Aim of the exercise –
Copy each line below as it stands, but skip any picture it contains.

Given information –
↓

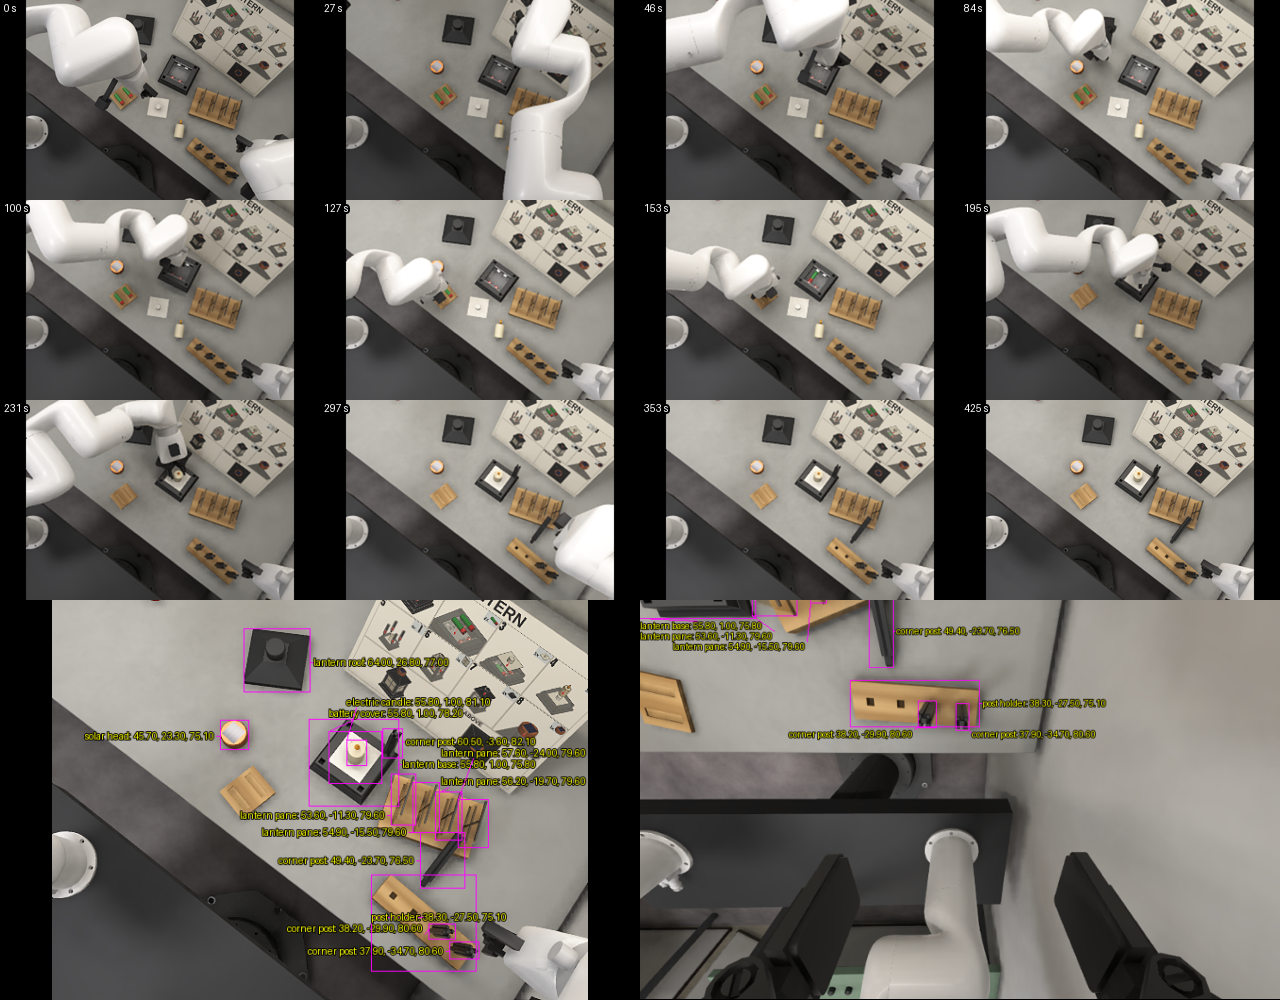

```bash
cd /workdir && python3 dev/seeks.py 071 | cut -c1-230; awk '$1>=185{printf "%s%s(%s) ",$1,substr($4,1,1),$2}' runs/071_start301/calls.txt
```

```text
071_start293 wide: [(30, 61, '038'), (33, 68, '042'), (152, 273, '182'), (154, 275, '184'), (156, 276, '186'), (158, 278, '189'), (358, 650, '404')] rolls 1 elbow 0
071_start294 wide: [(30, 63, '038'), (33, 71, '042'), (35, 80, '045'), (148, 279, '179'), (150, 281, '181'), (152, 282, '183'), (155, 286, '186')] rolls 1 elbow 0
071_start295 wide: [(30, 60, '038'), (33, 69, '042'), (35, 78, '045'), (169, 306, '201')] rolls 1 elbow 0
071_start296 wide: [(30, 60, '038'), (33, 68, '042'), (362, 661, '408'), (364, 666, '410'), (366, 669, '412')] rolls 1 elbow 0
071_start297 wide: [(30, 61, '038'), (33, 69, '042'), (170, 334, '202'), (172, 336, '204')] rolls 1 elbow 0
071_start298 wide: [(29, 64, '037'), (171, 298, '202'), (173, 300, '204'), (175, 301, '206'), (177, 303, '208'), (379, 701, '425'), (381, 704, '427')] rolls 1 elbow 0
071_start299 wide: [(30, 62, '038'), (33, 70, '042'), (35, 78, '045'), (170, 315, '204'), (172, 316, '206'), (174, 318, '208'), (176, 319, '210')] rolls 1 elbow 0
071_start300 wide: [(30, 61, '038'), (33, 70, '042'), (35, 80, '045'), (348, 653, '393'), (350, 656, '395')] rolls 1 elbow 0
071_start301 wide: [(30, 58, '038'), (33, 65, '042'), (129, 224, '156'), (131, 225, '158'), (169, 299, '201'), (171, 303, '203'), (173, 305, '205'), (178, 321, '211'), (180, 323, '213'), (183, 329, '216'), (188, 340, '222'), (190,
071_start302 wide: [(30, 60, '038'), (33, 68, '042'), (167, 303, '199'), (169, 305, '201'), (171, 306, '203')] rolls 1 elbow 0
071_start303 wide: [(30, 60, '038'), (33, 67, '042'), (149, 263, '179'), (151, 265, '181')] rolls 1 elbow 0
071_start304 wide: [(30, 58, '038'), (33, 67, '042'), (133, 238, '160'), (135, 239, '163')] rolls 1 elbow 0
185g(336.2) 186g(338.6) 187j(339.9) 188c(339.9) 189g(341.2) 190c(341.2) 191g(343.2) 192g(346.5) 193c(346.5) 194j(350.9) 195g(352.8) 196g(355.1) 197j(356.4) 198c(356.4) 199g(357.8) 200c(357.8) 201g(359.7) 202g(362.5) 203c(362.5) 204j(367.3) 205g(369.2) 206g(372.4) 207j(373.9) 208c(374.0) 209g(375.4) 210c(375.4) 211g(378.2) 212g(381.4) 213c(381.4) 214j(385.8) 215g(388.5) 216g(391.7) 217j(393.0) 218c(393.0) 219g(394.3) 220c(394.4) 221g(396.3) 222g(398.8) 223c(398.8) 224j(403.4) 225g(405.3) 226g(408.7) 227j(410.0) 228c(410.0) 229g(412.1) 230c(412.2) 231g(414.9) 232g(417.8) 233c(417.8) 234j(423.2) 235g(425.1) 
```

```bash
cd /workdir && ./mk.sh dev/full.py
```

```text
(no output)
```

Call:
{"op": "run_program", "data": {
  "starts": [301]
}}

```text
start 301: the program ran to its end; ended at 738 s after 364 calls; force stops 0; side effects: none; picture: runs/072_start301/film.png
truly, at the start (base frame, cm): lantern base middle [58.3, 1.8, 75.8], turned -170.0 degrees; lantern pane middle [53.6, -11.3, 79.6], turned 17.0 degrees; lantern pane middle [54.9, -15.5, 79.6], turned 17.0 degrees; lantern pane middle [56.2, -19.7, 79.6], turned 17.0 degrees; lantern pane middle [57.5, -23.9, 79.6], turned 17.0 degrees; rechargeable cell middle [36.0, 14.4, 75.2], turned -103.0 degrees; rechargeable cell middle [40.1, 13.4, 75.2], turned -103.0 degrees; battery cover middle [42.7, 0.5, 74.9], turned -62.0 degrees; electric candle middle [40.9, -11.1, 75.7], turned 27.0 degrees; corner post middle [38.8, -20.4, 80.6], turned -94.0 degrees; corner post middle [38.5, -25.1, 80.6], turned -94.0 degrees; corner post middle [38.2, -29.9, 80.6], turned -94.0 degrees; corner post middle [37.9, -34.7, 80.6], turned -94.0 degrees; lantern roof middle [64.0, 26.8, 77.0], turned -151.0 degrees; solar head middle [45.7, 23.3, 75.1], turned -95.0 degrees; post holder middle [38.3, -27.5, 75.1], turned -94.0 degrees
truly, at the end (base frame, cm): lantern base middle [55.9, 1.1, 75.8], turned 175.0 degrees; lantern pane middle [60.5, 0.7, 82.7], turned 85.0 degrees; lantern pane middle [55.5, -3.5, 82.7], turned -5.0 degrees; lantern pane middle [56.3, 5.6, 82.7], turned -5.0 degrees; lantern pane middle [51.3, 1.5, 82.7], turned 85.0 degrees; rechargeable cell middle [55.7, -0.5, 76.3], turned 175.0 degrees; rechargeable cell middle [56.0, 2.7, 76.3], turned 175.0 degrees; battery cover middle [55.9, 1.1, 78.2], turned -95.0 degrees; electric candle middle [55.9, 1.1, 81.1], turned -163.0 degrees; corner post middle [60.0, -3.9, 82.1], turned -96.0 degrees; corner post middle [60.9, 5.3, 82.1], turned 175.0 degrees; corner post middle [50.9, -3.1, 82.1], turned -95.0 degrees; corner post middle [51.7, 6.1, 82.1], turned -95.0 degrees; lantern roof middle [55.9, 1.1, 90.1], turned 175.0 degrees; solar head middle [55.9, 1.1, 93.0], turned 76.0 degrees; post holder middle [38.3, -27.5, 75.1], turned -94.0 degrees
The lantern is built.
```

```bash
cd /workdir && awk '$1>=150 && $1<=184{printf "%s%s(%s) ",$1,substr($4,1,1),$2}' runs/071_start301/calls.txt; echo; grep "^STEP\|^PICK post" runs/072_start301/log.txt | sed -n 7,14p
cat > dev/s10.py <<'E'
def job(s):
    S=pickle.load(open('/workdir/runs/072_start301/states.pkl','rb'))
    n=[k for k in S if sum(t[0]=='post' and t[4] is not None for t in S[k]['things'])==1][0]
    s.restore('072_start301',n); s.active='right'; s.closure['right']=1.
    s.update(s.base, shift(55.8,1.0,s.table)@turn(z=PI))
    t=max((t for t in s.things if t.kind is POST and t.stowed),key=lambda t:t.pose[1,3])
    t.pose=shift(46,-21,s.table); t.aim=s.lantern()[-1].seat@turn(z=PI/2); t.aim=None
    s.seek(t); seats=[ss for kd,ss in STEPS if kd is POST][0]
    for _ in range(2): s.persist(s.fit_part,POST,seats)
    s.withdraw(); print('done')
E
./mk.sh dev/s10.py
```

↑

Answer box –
```bash
cd /workdir && python3 dev/seeks.py 071 | cut -c1-230; awk '$1>=185{printf "%s%s(%s) ",$1,substr($4,1,1),$2}' runs/071_start301/calls.txt
```

```text
071_start293 wide: [(30, 61, '038'), (33, 68, '042'), (152, 273, '182'), (154, 275, '184'), (156, 276, '186'), (158, 278, '189'), (358, 650, '404')] rolls 1 elbow 0
071_start294 wide: [(30, 63, '038'), (33, 71, '042'), (35, 80, '045'), (148, 279, '179'), (150, 281, '181'), (152, 282, '183'), (155, 286, '186')] rolls 1 elbow 0
071_start295 wide: [(30, 60, '038'), (33, 69, '042'), (35, 78, '045'), (169, 306, '201')] rolls 1 elbow 0
071_start296 wide: [(30, 60, '038'), (33, 68, '042'), (362, 661, '408'), (364, 666, '410'), (366, 669, '412')] rolls 1 elbow 0
071_start297 wide: [(30, 61, '038'), (33, 69, '042'), (170, 334, '202'), (172, 336, '204')] rolls 1 elbow 0
071_start298 wide: [(29, 64, '037'), (171, 298, '202'), (173, 300, '204'), (175, 301, '206'), (177, 303, '208'), (379, 701, '425'), (381, 704, '427')] rolls 1 elbow 0
071_start299 wide: [(30, 62, '038'), (33, 70, '042'), (35, 78, '045'), (170, 315, '204'), (172, 316, '206'), (174, 318, '208'), (176, 319, '210')] rolls 1 elbow 0
071_start300 wide: [(30, 61, '038'), (33, 70, '042'), (35, 80, '045'), (348, 653, '393'), (350, 656, '395')] rolls 1 elbow 0
071_start301 wide: [(30, 58, '038'), (33, 65, '042'), (129, 224, '156'), (131, 225, '158'), (169, 299, '201'), (171, 303, '203'), (173, 305, '205'), (178, 321, '211'), (180, 323, '213'), (183, 329, '216'), (188, 340, '222'), (190,
071_start302 wide: [(30, 60, '038'), (33, 68, '042'), (167, 303, '199'), (169, 305, '201'), (171, 306, '203')] rolls 1 elbow 0
071_start303 wide: [(30, 60, '038'), (33, 67, '042'), (149, 263, '179'), (151, 265, '181')] rolls 1 elbow 0
071_start304 wide: [(30, 58, '038'), (33, 67, '042'), (133, 238, '160'), (135, 239, '163')] rolls 1 elbow 0
185g(336.2) 186g(338.6) 187j(339.9) 188c(339.9) 189g(341.2) 190c(341.2) 191g(343.2) 192g(346.5) 193c(346.5) 194j(350.9) 195g(352.8) 196g(355.1) 197j(356.4) 198c(356.4) 199g(357.8) 200c(357.8) 201g(359.7) 202g(362.5) 203c(362.5) 204j(367.3) 205g(369.2) 206g(372.4) 207j(373.9) 208c(374.0) 209g(375.4) 210c(375.4) 211g(378.2) 212g(381.4) 213c(381.4) 214j(385.8) 215g(388.5) 216g(391.7) 217j(393.0) 218c(393.0) 219g(394.3) 220c(394.4) 221g(396.3) 222g(398.8) 223c(398.8) 224j(403.4) 225g(405.3) 226g(408.7) 227j(410.0) 228c(410.0) 229g(412.1) 230c(412.2) 231g(414.9) 232g(417.8) 233c(417.8) 234j(423.2) 235g(425.1) 
```

```bash
cd /workdir && ./mk.sh dev/full.py
```

```text
(no output)
```

Call:
{"op": "run_program", "data": {
  "starts": [301]
}}

```text
start 301: the program ran to its end; ended at 738 s after 364 calls; force stops 0; side effects: none; picture: runs/072_start301/film.png
truly, at the start (base frame, cm): lantern base middle [58.3, 1.8, 75.8], turned -170.0 degrees; lantern pane middle [53.6, -11.3, 79.6], turned 17.0 degrees; lantern pane middle [54.9, -15.5, 79.6], turned 17.0 degrees; lantern pane middle [56.2, -19.7, 79.6], turned 17.0 degrees; lantern pane middle [57.5, -23.9, 79.6], turned 17.0 degrees; rechargeable cell middle [36.0, 14.4, 75.2], turned -103.0 degrees; rechargeable cell middle [40.1, 13.4, 75.2], turned -103.0 degrees; battery cover middle [42.7, 0.5, 74.9], turned -62.0 degrees; electric candle middle [40.9, -11.1, 75.7], turned 27.0 degrees; corner post middle [38.8, -20.4, 80.6], turned -94.0 degrees; corner post middle [38.5, -25.1, 80.6], turned -94.0 degrees; corner post middle [38.2, -29.9, 80.6], turned -94.0 degrees; corner post middle [37.9, -34.7, 80.6], turned -94.0 degrees; lantern roof middle [64.0, 26.8, 77.0], turned -151.0 degrees; solar head middle [45.7, 23.3, 75.1], turned -95.0 degrees; post holder middle [38.3, -27.5, 75.1], turned -94.0 degrees
truly, at the end (base frame, cm): lantern base middle [55.9, 1.1, 75.8], turned 175.0 degrees; lantern pane middle [60.5, 0.7, 82.7], turned 85.0 degrees; lantern pane middle [55.5, -3.5, 82.7], turned -5.0 degrees; lantern pane middle [56.3, 5.6, 82.7], turned -5.0 degrees; lantern pane middle [51.3, 1.5, 82.7], turned 85.0 degrees; rechargeable cell middle [55.7, -0.5, 76.3], turned 175.0 degrees; rechargeable cell middle [56.0, 2.7, 76.3], turned 175.0 degrees; battery cover middle [55.9, 1.1, 78.2], turned -95.0 degrees; electric candle middle [55.9, 1.1, 81.1], turned -163.0 degrees; corner post middle [60.0, -3.9, 82.1], turned -96.0 degrees; corner post middle [60.9, 5.3, 82.1], turned 175.0 degrees; corner post middle [50.9, -3.1, 82.1], turned -95.0 degrees; corner post middle [51.7, 6.1, 82.1], turned -95.0 degrees; lantern roof middle [55.9, 1.1, 90.1], turned 175.0 degrees; solar head middle [55.9, 1.1, 93.0], turned 76.0 degrees; post holder middle [38.3, -27.5, 75.1], turned -94.0 degrees
The lantern is built.
```

```bash
cd /workdir && awk '$1>=150 && $1<=184{printf "%s%s(%s) ",$1,substr($4,1,1),$2}' runs/071_start301/calls.txt; echo; grep "^STEP\|^PICK post" runs/072_start301/log.txt | sed -n 7,14p
cat > dev/s10.py <<'E'
def job(s):
    S=pickle.load(open('/workdir/runs/072_start301/states.pkl','rb'))
    n=[k for k in S if sum(t[0]=='post' and t[4] is not None for t in S[k]['things'])==1][0]
    s.restore('072_start301',n); s.active='right'; s.closure['right']=1.
    s.update(s.base, shift(55.8,1.0,s.table)@turn(z=PI))
    t=max((t for t in s.things if t.kind is POST and t.stowed),key=lambda t:t.pose[1,3])
    t.pose=shift(46,-21,s.table); t.aim=s.lantern()[-1].seat@turn(z=PI/2); t.aim=None
    s.seek(t); seats=[ss for kd,ss in STEPS if kd is POST][0]
    for _ in range(2): s.persist(s.fit_part,POST,seats)
    s.withdraw(); print('done')
E
./mk.sh dev/s10.py
```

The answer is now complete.